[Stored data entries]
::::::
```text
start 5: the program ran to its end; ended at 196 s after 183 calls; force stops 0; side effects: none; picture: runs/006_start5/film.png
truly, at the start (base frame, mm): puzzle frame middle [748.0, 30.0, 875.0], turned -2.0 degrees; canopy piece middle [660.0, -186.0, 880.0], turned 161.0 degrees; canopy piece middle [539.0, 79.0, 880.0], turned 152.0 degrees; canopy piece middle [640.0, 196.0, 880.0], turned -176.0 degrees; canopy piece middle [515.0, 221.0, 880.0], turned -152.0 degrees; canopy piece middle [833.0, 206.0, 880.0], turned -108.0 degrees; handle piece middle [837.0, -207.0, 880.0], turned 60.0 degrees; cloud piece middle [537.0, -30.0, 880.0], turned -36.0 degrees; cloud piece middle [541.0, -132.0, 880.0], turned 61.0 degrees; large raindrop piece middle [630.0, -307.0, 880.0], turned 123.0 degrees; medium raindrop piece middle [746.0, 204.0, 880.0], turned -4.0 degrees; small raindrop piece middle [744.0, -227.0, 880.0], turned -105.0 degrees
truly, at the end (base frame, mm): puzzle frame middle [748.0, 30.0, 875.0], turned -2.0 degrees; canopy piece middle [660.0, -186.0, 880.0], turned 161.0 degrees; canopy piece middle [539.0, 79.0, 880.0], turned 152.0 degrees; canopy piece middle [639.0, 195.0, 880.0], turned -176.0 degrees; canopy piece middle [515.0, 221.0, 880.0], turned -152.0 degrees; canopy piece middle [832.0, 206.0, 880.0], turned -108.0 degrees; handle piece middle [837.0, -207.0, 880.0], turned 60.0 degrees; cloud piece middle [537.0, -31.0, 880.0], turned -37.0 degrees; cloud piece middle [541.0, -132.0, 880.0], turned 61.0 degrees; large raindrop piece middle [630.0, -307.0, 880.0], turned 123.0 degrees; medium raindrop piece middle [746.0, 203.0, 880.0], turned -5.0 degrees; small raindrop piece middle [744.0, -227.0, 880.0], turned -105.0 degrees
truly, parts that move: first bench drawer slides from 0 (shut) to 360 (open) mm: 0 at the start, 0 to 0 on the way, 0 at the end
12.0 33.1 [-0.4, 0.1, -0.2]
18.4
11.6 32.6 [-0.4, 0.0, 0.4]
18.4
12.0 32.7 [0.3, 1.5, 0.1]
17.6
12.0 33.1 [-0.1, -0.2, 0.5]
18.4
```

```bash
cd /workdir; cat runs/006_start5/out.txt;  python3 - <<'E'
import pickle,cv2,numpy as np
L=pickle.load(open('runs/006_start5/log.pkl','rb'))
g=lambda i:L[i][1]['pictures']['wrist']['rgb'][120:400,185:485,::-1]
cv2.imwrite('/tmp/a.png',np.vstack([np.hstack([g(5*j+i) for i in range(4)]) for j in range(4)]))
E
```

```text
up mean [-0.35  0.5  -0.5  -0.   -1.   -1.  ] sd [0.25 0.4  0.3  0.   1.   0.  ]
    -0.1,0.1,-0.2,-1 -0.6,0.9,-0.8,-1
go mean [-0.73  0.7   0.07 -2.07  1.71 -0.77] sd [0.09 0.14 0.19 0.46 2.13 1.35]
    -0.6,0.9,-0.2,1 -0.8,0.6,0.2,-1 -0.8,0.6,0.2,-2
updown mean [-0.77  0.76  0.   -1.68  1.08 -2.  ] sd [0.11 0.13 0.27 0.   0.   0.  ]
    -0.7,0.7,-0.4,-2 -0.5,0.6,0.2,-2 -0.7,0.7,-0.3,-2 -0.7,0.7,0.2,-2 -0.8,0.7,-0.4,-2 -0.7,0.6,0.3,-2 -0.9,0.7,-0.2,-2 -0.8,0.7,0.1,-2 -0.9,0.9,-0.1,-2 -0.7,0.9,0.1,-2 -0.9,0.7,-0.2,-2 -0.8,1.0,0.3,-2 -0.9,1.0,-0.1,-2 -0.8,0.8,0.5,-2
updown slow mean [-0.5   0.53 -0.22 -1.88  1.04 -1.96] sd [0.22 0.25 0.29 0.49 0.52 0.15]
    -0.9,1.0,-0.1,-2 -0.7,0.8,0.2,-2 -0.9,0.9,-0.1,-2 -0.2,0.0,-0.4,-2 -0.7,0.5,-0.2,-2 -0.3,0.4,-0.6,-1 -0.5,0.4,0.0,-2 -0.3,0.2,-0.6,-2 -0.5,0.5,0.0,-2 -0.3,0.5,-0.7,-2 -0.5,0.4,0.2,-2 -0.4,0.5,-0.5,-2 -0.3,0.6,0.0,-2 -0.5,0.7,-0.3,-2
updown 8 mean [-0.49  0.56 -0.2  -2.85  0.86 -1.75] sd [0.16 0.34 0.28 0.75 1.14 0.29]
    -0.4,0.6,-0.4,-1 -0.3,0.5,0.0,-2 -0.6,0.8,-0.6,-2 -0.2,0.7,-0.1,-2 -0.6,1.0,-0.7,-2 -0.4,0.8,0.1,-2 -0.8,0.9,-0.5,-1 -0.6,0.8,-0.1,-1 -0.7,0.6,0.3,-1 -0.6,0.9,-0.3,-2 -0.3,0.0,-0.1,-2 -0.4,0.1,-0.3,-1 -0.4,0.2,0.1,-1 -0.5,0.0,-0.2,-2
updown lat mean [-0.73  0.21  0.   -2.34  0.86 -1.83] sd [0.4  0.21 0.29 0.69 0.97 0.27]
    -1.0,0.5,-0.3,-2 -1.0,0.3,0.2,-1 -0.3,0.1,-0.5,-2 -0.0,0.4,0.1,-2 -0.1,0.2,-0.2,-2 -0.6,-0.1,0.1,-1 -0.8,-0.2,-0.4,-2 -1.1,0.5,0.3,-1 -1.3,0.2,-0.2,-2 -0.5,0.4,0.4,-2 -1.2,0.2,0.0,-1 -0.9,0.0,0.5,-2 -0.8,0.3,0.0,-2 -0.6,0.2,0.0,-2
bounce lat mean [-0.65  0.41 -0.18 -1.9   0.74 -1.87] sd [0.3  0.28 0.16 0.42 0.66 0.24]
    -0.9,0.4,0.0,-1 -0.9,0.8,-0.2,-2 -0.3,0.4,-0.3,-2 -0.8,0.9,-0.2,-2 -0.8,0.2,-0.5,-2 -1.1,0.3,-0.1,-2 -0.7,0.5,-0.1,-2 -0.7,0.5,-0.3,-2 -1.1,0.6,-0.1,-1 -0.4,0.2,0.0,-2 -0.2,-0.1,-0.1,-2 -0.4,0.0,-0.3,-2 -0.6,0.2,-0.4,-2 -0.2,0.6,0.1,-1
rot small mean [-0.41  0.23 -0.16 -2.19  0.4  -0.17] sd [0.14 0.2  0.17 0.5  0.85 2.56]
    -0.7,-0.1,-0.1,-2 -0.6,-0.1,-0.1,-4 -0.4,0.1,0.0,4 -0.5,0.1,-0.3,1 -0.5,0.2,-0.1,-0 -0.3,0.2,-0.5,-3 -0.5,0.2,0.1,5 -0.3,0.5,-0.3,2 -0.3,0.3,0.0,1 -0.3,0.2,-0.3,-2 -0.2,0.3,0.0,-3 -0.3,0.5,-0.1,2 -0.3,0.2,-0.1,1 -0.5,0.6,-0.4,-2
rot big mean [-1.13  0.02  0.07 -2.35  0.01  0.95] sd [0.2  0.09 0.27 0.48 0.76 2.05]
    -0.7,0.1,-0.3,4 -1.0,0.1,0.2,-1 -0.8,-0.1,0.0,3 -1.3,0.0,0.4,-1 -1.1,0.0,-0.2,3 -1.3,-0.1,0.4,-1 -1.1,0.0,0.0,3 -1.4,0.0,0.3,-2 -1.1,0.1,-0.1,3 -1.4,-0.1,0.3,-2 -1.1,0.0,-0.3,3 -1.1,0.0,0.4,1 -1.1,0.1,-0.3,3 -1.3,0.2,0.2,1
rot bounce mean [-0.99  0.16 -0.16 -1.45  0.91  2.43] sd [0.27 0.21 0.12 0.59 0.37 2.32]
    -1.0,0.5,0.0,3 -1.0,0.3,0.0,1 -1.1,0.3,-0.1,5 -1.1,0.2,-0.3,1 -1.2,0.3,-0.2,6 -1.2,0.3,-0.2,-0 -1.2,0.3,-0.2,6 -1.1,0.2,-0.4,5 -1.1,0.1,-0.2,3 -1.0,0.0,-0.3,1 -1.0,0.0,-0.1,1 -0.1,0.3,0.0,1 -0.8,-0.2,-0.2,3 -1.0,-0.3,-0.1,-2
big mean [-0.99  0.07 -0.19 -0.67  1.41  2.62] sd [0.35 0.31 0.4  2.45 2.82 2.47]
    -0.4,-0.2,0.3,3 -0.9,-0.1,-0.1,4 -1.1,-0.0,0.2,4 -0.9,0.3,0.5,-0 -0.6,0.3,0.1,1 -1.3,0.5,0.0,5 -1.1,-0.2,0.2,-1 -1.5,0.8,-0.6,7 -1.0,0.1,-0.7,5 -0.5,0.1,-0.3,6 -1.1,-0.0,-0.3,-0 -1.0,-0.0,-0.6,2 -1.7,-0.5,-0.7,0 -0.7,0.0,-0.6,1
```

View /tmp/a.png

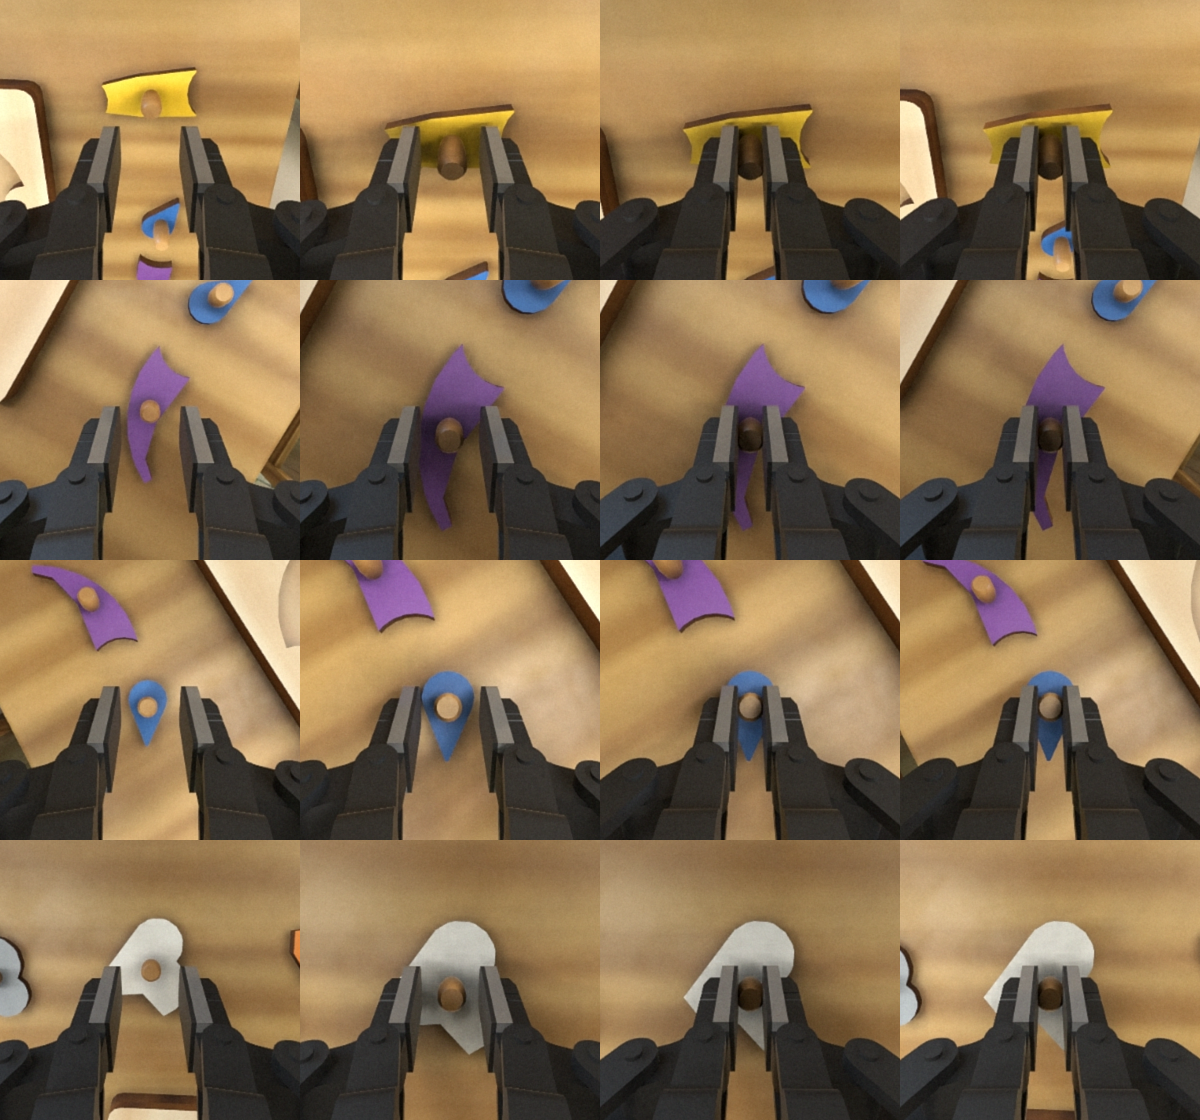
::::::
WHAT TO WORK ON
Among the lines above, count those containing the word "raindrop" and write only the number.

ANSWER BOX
2